Clevenger le dejó una nota a Billy y luego condujo en dirección a Boston. Sabía que los psiquiatras perdían a pacientes, igual que otros médicos, que algunas enfermedades psiquiátricas eran mortales. Y sabía que había oído de la boca de Grace Baxter las palabras que la ley decía que tenía que oír, su compromiso de no hacerse daño a sí misma ni a otras personas.
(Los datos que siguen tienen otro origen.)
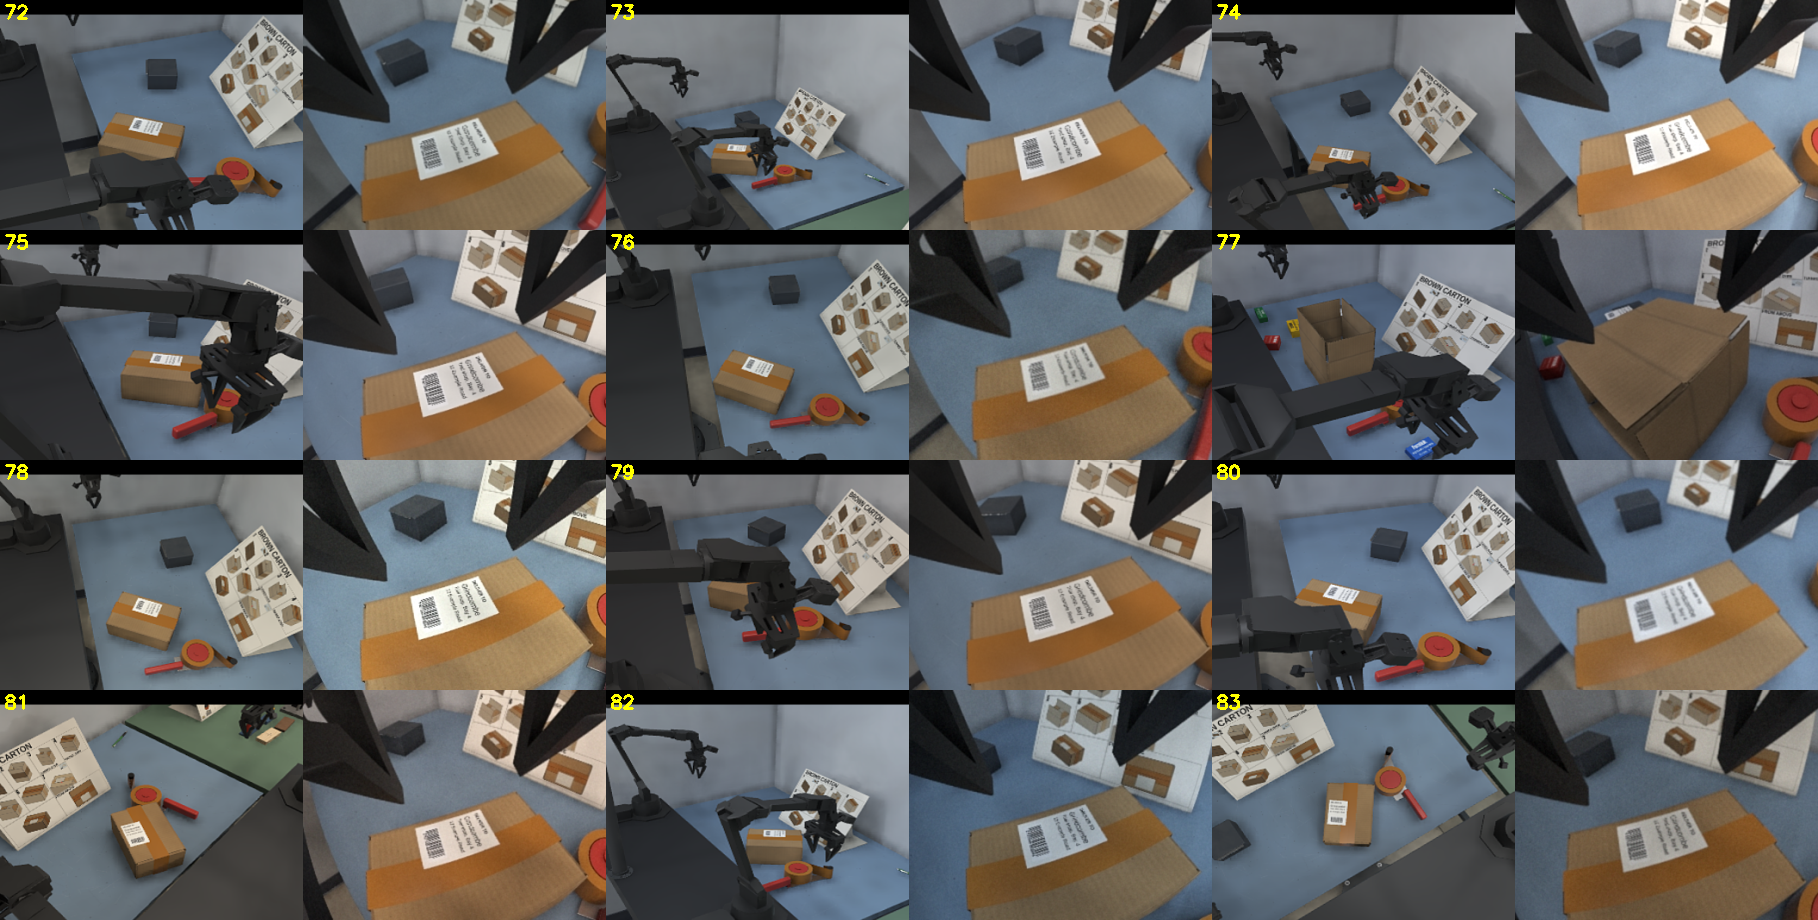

Pero su mente no dejaba de reproducir los cuarenta y pico minutos que habían pasado juntos, de repetir el momento en que le había preguntado si tenía intención de atacar a su marido. ¿Por qué no había insistido en el peligro real: que quisiera suicidarse? ¿Por qué no había presentido ese peligro?
Encontró sitio para aparcar en Beacon y caminó tres manzanas hasta el número 214, una casa majestuosa con miradores y ladrillos que tenían doscientos años, con anchos escalones de granito y un par de faroles negros de hierro forjado que enmarcaban una puerta esmaltada de color carmesí.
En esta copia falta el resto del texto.